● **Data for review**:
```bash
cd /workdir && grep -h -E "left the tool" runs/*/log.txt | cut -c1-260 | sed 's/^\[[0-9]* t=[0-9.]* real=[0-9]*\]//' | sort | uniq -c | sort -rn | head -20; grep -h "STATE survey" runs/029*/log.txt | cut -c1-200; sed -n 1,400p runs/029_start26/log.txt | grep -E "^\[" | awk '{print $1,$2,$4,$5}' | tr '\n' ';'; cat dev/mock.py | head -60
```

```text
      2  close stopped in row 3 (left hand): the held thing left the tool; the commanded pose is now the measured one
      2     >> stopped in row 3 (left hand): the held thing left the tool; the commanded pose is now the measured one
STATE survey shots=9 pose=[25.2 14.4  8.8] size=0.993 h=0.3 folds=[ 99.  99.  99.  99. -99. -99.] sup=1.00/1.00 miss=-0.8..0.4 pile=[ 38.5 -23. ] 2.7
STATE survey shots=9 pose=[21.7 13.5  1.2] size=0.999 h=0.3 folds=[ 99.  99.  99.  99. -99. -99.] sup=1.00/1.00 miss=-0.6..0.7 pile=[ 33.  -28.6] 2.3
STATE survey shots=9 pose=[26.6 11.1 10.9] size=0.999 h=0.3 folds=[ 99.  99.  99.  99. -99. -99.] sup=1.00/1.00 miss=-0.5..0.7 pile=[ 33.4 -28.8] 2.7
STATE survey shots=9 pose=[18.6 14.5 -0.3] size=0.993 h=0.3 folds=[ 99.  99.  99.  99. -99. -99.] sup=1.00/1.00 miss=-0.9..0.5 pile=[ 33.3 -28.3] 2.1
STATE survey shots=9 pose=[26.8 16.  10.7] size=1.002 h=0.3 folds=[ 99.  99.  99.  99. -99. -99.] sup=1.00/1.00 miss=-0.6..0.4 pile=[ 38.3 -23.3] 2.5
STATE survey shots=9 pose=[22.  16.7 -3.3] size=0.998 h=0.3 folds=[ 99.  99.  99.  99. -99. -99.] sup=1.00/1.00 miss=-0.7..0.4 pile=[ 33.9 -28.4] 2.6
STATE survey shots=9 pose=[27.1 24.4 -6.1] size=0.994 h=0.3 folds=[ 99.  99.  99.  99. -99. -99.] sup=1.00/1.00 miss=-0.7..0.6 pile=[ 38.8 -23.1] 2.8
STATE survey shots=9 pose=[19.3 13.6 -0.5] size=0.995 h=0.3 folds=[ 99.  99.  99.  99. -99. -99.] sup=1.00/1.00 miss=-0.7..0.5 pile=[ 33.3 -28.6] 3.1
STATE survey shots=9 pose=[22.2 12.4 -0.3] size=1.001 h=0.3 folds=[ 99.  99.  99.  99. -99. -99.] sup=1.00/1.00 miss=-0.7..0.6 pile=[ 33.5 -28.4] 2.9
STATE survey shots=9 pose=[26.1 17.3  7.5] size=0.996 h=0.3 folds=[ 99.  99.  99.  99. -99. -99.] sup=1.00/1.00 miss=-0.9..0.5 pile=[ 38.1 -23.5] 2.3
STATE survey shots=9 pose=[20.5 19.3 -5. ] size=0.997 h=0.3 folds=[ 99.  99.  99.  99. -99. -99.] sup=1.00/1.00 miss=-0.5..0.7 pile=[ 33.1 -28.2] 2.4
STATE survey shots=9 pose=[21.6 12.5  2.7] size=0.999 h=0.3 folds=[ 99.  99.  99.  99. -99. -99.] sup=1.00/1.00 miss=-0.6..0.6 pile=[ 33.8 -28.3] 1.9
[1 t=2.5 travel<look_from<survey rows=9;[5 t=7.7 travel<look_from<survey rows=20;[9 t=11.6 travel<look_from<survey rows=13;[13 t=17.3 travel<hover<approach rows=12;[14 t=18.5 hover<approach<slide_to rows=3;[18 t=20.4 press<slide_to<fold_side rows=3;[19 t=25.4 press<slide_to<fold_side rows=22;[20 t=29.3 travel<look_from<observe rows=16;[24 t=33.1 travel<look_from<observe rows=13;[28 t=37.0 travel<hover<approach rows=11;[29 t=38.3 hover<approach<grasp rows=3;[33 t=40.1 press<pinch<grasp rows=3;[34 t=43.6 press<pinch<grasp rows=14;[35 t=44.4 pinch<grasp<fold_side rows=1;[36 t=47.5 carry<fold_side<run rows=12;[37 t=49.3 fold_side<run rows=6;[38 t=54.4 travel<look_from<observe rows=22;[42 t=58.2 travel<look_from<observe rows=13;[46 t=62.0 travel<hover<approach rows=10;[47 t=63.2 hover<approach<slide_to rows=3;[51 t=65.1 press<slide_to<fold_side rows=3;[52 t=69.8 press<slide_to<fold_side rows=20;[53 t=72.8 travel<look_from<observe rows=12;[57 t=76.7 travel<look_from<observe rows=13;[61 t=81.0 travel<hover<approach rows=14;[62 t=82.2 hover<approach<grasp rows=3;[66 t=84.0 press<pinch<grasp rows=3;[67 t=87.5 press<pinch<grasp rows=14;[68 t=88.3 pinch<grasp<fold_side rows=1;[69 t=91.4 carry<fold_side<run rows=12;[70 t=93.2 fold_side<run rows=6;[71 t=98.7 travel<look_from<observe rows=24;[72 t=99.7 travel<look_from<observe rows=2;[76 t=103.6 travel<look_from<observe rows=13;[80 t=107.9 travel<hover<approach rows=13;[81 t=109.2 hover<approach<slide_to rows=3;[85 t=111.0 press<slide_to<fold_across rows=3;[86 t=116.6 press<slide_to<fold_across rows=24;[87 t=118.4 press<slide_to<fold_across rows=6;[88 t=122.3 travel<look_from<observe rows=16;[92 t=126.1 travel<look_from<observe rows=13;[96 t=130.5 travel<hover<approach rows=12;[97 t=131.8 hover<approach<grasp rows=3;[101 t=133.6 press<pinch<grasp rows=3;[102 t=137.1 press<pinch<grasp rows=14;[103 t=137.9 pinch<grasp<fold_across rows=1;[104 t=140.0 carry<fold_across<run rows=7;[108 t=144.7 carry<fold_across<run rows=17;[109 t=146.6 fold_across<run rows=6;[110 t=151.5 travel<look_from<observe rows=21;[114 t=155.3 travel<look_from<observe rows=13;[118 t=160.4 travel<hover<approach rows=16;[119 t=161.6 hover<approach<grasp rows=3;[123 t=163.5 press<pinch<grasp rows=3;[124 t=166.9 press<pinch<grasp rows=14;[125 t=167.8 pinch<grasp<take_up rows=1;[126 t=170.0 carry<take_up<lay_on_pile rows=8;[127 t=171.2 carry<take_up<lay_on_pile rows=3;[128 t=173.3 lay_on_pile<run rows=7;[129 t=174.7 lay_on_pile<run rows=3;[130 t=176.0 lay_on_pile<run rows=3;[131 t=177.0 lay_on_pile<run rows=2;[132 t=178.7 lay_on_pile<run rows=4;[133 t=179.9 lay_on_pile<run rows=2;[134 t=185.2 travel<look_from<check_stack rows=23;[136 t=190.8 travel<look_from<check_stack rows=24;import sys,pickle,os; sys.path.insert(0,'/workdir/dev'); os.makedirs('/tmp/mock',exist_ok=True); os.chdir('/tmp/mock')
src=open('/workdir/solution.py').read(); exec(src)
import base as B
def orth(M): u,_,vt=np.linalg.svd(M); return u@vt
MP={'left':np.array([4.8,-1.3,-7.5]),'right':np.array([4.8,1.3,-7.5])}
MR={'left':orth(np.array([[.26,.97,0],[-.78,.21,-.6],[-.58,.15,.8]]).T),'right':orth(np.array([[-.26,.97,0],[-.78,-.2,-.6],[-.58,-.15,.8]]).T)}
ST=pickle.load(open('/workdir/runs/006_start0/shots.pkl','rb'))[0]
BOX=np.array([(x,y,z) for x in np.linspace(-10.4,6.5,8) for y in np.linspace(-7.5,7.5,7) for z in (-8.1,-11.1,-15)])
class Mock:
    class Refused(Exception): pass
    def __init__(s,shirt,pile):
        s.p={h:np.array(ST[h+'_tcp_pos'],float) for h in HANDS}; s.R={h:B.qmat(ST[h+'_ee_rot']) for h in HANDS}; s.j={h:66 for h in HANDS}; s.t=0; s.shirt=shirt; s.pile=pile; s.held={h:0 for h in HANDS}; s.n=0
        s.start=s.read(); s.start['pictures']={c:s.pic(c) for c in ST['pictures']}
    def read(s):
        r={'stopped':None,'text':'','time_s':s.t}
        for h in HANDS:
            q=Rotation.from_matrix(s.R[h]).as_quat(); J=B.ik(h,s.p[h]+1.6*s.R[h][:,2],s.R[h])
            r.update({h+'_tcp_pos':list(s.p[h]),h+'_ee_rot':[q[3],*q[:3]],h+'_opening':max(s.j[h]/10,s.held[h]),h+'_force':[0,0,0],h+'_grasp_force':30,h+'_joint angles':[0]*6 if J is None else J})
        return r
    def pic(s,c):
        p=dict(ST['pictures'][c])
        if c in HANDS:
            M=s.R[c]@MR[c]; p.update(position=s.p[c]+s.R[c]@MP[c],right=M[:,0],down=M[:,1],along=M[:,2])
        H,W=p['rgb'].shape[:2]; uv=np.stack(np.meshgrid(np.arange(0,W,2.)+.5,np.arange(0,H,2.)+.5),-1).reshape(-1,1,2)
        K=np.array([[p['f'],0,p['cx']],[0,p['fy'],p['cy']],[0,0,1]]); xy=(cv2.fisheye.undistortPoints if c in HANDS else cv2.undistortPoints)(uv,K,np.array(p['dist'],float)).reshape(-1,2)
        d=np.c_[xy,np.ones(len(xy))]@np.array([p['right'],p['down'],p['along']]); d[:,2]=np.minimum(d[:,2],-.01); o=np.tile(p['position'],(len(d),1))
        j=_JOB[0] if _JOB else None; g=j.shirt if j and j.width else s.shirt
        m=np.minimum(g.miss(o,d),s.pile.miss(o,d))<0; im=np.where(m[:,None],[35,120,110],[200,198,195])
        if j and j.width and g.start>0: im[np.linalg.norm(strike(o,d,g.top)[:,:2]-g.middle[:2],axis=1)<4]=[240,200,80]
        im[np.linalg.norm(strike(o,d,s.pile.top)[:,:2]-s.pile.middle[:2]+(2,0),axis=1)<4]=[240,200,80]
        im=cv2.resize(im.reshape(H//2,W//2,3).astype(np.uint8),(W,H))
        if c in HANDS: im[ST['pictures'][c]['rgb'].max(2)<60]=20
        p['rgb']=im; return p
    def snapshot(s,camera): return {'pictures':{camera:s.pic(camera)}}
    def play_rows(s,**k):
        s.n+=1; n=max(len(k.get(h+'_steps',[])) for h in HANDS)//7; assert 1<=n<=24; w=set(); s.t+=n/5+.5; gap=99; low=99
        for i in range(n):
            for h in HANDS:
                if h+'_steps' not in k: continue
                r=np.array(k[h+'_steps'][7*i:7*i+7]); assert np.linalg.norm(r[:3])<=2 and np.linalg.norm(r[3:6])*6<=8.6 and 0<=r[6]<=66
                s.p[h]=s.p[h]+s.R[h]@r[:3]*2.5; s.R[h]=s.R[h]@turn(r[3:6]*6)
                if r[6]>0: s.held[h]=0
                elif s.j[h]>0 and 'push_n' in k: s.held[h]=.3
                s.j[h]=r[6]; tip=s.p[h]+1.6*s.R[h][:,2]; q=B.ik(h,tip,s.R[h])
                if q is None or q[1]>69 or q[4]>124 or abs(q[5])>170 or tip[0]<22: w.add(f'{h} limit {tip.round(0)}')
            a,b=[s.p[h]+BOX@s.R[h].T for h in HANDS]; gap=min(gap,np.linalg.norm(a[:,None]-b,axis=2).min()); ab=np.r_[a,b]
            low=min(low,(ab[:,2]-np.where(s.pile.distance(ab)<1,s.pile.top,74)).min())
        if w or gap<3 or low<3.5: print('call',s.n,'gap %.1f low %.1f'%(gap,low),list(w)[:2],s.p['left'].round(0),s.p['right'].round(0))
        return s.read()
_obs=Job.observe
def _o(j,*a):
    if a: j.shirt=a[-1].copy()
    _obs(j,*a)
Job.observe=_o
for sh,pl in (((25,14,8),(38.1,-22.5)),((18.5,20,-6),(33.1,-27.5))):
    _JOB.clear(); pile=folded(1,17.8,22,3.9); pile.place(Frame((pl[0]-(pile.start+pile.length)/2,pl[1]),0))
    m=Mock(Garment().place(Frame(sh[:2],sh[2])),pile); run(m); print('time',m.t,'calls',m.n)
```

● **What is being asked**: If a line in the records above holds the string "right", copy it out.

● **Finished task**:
MP={'left':np.array([4.8,-1.3,-7.5]),'right':np.array([4.8,1.3,-7.5])}
MR={'left':orth(np.array([[.26,.97,0],[-.78,.21,-.6],[-.58,.15,.8]]).T),'right':orth(np.array([[-.26,.97,0],[-.78,-.2,-.6],[-.58,-.15,.8]]).T)}
            M=s.R[c]@MR[c]; p.update(position=s.p[c]+s.R[c]@MP[c],right=M[:,0],down=M[:,1],along=M[:,2])
        d=np.c_[xy,np.ones(len(xy))]@np.array([p['right'],p['down'],p['along']]); d[:,2]=np.minimum(d[:,2],-.01); o=np.tile(p['position'],(len(d),1))
        if w or gap<3 or low<3.5: print('call',s.n,'gap %.1f low %.1f'%(gap,low),list(w)[:2],s.p['left'].round(0),s.p['right'].round(0))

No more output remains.